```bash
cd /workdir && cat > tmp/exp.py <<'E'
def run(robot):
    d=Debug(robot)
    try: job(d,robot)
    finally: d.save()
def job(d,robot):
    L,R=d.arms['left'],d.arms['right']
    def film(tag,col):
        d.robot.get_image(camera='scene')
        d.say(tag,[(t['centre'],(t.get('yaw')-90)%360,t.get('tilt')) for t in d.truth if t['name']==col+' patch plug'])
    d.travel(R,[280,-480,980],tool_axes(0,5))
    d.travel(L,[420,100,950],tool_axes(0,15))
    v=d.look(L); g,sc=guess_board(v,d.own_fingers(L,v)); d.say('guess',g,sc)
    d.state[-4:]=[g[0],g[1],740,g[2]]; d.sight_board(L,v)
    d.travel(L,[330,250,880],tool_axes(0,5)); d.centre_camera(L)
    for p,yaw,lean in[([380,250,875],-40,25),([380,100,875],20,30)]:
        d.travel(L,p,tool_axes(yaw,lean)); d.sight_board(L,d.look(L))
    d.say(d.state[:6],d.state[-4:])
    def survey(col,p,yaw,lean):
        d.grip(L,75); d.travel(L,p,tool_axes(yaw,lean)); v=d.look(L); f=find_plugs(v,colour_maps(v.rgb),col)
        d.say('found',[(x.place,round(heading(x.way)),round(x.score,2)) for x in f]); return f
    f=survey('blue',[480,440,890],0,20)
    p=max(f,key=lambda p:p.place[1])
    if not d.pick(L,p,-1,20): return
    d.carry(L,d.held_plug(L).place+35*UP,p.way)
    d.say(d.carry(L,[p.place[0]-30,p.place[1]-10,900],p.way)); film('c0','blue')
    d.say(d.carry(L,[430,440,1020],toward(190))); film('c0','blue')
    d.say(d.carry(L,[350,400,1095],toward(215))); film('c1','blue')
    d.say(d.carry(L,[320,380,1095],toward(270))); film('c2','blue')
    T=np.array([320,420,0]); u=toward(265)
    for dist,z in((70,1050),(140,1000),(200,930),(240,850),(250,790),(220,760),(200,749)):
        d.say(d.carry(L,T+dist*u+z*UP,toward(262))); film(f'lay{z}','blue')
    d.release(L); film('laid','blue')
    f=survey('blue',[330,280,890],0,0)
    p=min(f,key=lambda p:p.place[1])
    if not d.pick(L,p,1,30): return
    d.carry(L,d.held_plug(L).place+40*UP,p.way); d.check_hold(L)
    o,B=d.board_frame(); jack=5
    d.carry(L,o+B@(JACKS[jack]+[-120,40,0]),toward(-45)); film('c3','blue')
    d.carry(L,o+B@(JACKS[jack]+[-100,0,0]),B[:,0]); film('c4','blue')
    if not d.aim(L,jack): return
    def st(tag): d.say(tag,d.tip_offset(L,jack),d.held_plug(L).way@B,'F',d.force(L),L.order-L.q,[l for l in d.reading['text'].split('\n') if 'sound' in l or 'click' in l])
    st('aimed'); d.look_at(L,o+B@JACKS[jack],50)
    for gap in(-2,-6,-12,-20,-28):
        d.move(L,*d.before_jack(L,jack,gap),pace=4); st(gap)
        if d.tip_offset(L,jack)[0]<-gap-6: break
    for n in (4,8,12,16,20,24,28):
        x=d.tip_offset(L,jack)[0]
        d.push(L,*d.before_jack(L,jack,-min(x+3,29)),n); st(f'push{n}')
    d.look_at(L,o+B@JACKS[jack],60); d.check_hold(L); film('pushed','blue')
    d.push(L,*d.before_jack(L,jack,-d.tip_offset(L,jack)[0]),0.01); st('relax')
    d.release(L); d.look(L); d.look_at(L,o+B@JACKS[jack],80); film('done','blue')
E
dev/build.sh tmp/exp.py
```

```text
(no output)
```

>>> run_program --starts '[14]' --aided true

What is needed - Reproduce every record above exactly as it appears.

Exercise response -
```bash
cd /workdir && cat > tmp/exp.py <<'E'
def run(robot):
    d=Debug(robot)
    try: job(d,robot)
    finally: d.save()
def job(d,robot):
    L,R=d.arms['left'],d.arms['right']
    def film(tag,col):
        d.robot.get_image(camera='scene')
        d.say(tag,[(t['centre'],(t.get('yaw')-90)%360,t.get('tilt')) for t in d.truth if t['name']==col+' patch plug'])
    d.travel(R,[280,-480,980],tool_axes(0,5))
    d.travel(L,[420,100,950],tool_axes(0,15))
    v=d.look(L); g,sc=guess_board(v,d.own_fingers(L,v)); d.say('guess',g,sc)
    d.state[-4:]=[g[0],g[1],740,g[2]]; d.sight_board(L,v)
    d.travel(L,[330,250,880],tool_axes(0,5)); d.centre_camera(L)
    for p,yaw,lean in[([380,250,875],-40,25),([380,100,875],20,30)]:
        d.travel(L,p,tool_axes(yaw,lean)); d.sight_board(L,d.look(L))
    d.say(d.state[:6],d.state[-4:])
    def survey(col,p,yaw,lean):
        d.grip(L,75); d.travel(L,p,tool_axes(yaw,lean)); v=d.look(L); f=find_plugs(v,colour_maps(v.rgb),col)
        d.say('found',[(x.place,round(heading(x.way)),round(x.score,2)) for x in f]); return f
    f=survey('blue',[480,440,890],0,20)
    p=max(f,key=lambda p:p.place[1])
    if not d.pick(L,p,-1,20): return
    d.carry(L,d.held_plug(L).place+35*UP,p.way)
    d.say(d.carry(L,[p.place[0]-30,p.place[1]-10,900],p.way)); film('c0','blue')
    d.say(d.carry(L,[430,440,1020],toward(190))); film('c0','blue')
    d.say(d.carry(L,[350,400,1095],toward(215))); film('c1','blue')
    d.say(d.carry(L,[320,380,1095],toward(270))); film('c2','blue')
    T=np.array([320,420,0]); u=toward(265)
    for dist,z in((70,1050),(140,1000),(200,930),(240,850),(250,790),(220,760),(200,749)):
        d.say(d.carry(L,T+dist*u+z*UP,toward(262))); film(f'lay{z}','blue')
    d.release(L); film('laid','blue')
    f=survey('blue',[330,280,890],0,0)
    p=min(f,key=lambda p:p.place[1])
    if not d.pick(L,p,1,30): return
    d.carry(L,d.held_plug(L).place+40*UP,p.way); d.check_hold(L)
    o,B=d.board_frame(); jack=5
    d.carry(L,o+B@(JACKS[jack]+[-120,40,0]),toward(-45)); film('c3','blue')
    d.carry(L,o+B@(JACKS[jack]+[-100,0,0]),B[:,0]); film('c4','blue')
    if not d.aim(L,jack): return
    def st(tag): d.say(tag,d.tip_offset(L,jack),d.held_plug(L).way@B,'F',d.force(L),L.order-L.q,[l for l in d.reading['text'].split('\n') if 'sound' in l or 'click' in l])
    st('aimed'); d.look_at(L,o+B@JACKS[jack],50)
    for gap in(-2,-6,-12,-20,-28):
        d.move(L,*d.before_jack(L,jack,gap),pace=4); st(gap)
        if d.tip_offset(L,jack)[0]<-gap-6: break
    for n in (4,8,12,16,20,24,28):
        x=d.tip_offset(L,jack)[0]
        d.push(L,*d.before_jack(L,jack,-min(x+3,29)),n); st(f'push{n}')
    d.look_at(L,o+B@JACKS[jack],60); d.check_hold(L); film('pushed','blue')
    d.push(L,*d.before_jack(L,jack,-d.tip_offset(L,jack)[0]),0.01); st('relax')
    d.release(L); d.look(L); d.look_at(L,o+B@JACKS[jack],80); film('done','blue')
E
dev/build.sh tmp/exp.py
```

```text
(no output)
```

>>> run_program --starts '[14]' --aided true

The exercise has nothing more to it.